How many would agree with me, if you would just be able to know the truth about any situation, you would pretty much always know what to do? But the problem is knowing the truth. If you're in the hiring business, good luck. Nobody will give you a reference. You don't know anything you can find out about that, so you have to try to assess the truth. You get into any kind of a disagreement or a problem. If you could know the truth, you'd know what to do, but you see, truth is what you need to have If you're gonna go anywhere. You can't go anywhere unless you start with truth, and for Christians, truth ought to be just an absolute normal expectation of one another.
God says, "I love you so much that I don't want you to lie because I'm in the business of making you holy, and you cannot be made holy if your life is built on lies". That's what he says because of his love. And then, for the want of a better title, number ten's the final rule. "You shall not covet your neighbor's house; you shall not covet your neighbor's wife, nor his male servant, nor his female servant, nor his ox, nor his donkey, nor anything that is your neighbor's". Don't covet them. Don't want what somebody else has because when you want what somebody else has, what you're saying to God is, "Almighty God, you haven't been fair to me. You've given somebody else, I want what you gave them".
Coveting is a closeted spiritual crime that we commit in our hearts, and if we don't check it, it will burst out into some malicious attitude or action. You say, "How do I deal with covetousness"? Here it is, in the book of Hebrews and the 13th chapter and the 5th verse, "Let your conduct be without covetousness," how? "Be content with such things as you have, for he himself has said, 'I will never leave you nor forsake you.'" How many of you know, listen to me, if you have God, you shouldn't be covetous of anything else? If you have God, he's enough. You say, "Oh, but I need some money for my...". If you have God, he's enough.

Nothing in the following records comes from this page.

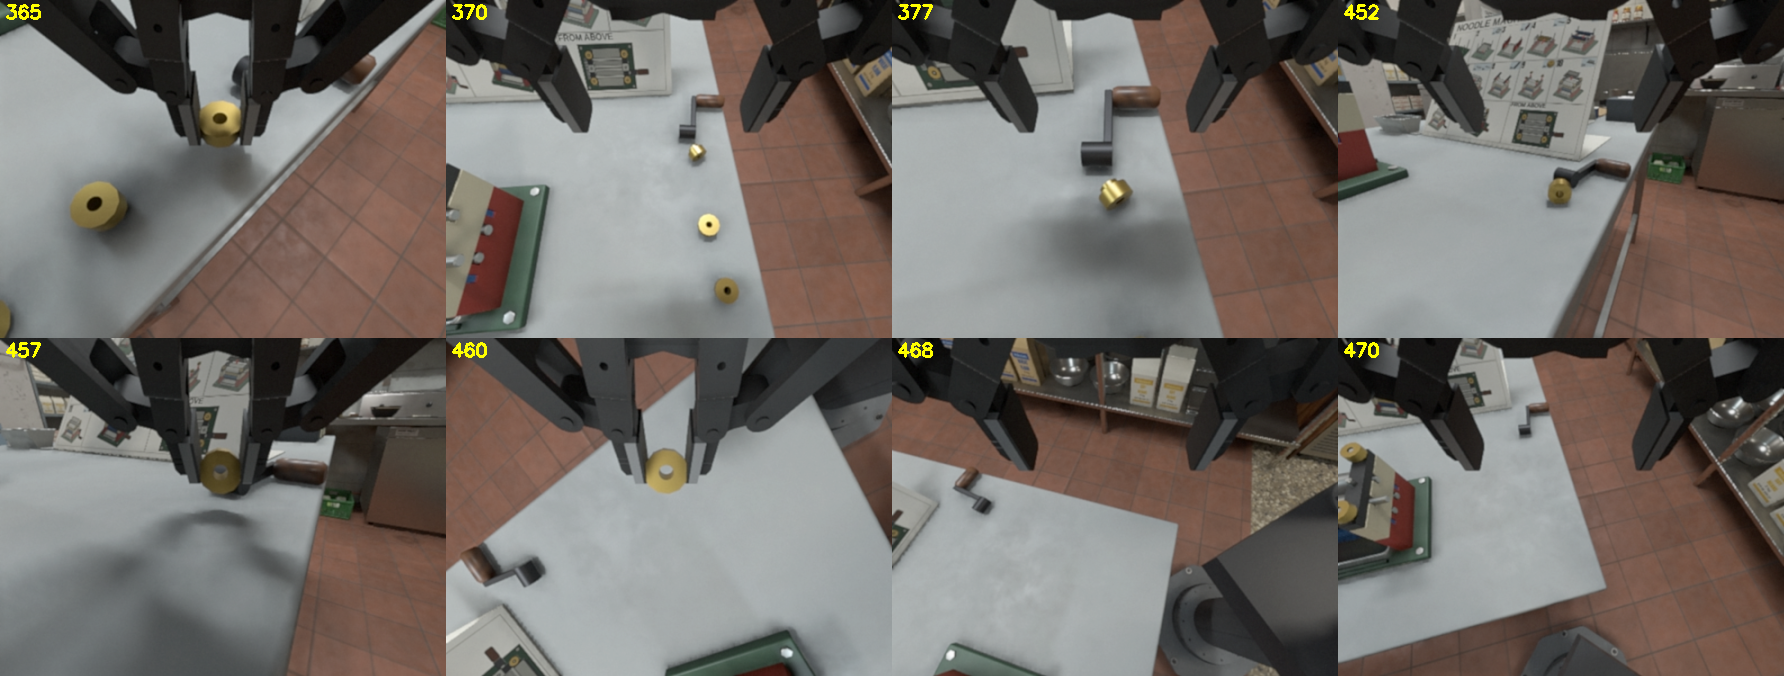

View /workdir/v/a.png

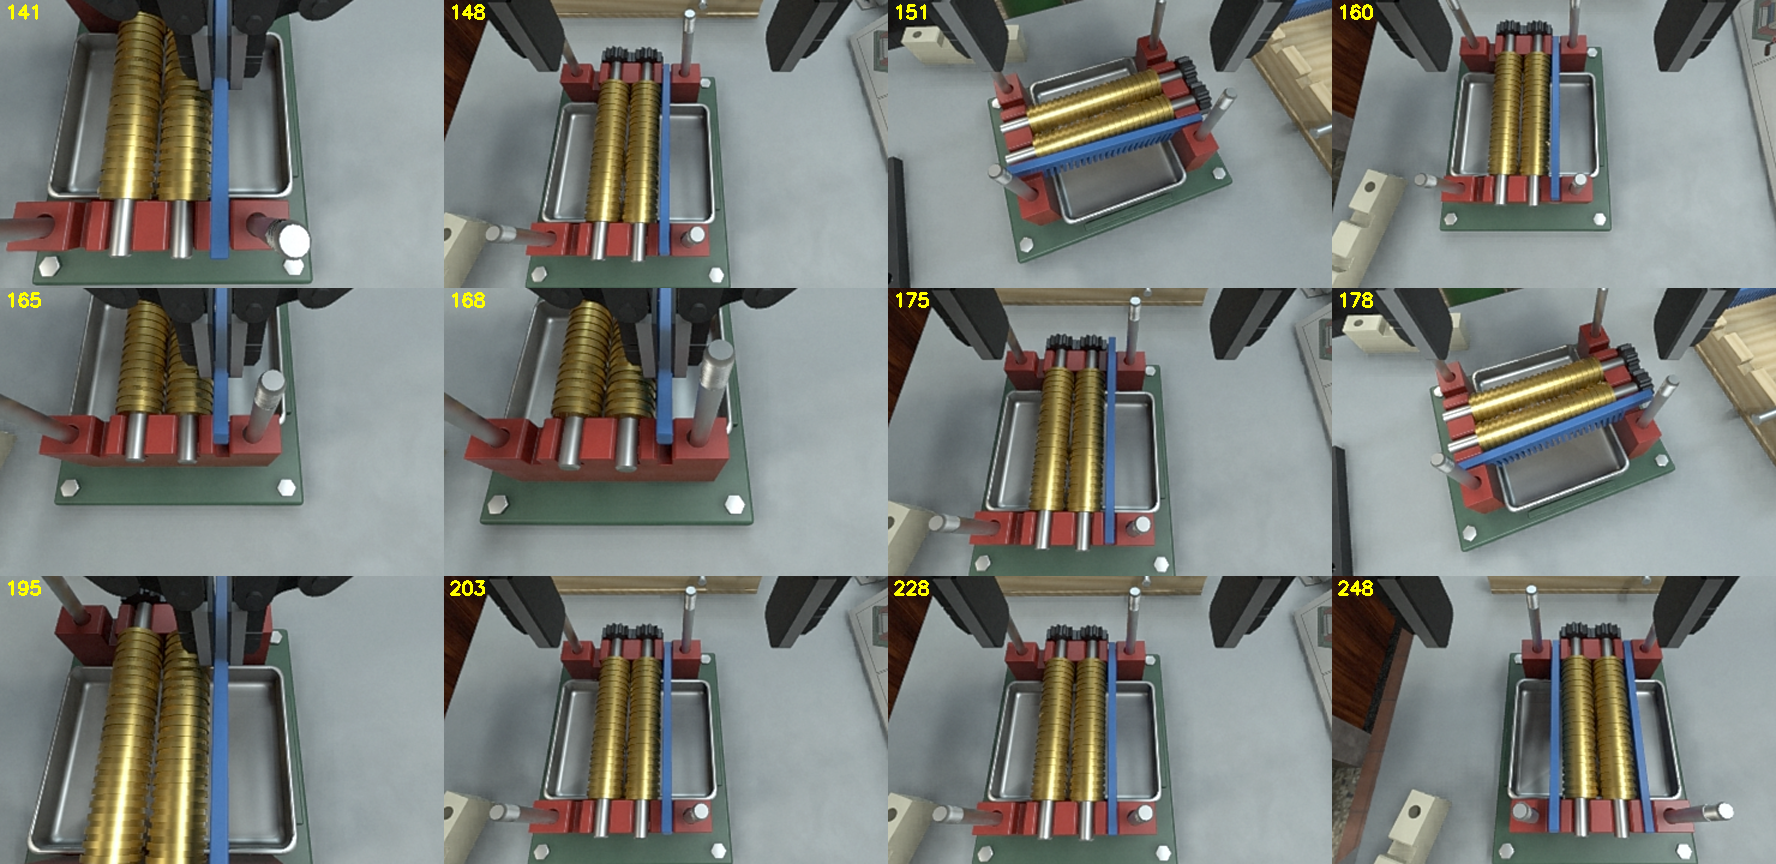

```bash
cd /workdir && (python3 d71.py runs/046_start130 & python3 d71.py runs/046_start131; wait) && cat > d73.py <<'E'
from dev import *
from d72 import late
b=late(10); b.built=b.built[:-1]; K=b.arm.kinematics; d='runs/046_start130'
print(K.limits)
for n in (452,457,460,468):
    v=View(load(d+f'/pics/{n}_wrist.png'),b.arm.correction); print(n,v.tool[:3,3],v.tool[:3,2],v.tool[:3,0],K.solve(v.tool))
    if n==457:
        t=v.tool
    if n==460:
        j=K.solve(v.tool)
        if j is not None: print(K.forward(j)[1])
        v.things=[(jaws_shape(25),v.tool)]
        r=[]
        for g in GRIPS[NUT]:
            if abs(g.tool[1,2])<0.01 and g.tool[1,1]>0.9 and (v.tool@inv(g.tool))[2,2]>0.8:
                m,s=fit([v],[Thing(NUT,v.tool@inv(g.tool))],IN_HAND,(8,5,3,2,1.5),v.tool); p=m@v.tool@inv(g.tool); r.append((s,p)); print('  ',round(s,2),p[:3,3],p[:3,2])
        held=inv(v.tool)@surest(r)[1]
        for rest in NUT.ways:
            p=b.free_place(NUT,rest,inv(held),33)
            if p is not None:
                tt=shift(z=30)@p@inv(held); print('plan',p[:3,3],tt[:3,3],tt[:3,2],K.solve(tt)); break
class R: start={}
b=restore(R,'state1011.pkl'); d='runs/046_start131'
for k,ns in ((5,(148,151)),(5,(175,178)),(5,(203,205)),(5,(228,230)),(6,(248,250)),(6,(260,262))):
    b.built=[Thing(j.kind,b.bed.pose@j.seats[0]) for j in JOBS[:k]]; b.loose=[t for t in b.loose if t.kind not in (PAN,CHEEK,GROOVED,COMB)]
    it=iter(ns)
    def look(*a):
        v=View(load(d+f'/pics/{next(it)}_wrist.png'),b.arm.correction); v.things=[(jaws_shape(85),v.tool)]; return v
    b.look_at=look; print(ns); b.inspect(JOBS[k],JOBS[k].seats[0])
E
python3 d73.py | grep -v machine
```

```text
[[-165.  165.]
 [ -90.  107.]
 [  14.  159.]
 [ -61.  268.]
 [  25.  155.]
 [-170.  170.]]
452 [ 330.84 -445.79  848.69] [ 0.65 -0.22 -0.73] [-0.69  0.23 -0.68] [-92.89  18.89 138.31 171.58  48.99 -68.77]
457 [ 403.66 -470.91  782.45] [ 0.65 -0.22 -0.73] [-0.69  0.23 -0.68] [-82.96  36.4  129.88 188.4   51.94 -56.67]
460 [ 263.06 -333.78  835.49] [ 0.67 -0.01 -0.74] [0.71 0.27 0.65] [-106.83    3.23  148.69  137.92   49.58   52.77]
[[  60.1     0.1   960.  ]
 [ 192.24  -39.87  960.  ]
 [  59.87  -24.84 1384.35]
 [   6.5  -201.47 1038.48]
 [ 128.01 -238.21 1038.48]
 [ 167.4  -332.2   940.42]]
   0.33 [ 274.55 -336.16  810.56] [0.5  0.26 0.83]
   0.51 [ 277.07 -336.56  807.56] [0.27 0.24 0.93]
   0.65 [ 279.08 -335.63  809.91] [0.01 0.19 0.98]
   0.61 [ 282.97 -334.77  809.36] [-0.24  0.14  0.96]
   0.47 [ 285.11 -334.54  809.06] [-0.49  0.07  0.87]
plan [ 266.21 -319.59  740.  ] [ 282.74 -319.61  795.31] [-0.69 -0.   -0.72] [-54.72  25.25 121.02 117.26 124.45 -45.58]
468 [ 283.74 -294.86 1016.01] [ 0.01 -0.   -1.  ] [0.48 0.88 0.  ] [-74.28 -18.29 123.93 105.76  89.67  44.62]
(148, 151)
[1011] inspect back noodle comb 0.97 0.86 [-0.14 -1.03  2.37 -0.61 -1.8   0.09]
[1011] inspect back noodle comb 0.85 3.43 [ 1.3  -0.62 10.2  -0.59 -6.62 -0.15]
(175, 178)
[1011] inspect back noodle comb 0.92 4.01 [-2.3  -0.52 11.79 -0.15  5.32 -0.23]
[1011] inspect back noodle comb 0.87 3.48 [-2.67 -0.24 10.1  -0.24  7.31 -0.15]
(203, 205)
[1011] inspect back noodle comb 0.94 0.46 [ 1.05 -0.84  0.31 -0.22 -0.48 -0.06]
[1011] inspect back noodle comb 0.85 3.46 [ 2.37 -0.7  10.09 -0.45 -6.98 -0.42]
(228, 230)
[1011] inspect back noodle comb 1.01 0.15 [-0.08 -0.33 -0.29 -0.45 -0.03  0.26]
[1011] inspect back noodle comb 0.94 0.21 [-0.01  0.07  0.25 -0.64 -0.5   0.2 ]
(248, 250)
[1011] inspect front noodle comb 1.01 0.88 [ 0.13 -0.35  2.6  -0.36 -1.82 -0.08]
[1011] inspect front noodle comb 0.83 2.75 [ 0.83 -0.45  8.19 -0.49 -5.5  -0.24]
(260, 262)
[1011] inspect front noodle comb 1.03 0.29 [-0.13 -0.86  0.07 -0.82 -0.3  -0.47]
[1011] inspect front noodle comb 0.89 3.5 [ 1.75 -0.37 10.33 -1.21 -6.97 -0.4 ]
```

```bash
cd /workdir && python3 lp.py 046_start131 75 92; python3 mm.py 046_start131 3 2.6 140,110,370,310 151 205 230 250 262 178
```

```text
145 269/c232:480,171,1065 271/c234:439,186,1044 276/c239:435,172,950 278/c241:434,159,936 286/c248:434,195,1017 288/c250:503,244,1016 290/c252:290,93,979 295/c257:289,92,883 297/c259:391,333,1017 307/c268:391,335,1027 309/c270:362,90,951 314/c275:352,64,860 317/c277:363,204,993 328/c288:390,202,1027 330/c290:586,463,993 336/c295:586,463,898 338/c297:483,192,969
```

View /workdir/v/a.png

How many of you know that the world is primarily a world without God, and you have God? How dare you covet somebody else's material stuff when God has been so good to bring you into his eternal family? The writer of Hebrews takes us all the way back to the first commandment, and says if we have God, we have what we need. And if we trust God, we know that he will provide for us, he will meet the needs in our lives.
So, looking back over this formidable list of rules, God says, "I want you to know how life works so that you can be successful at it". It's like he's given us the answers to the test before we even take the test so that we can pass the test with flying colors. That's the love of God revealed in the law of God. And once again, in the Ten Commandments we hear God say to us, "I love you, I always have, I always will. I loved you before you were born. I loved you when I gave the commandments. I always have loved you and you can trust me because I love you. I always have, I always will".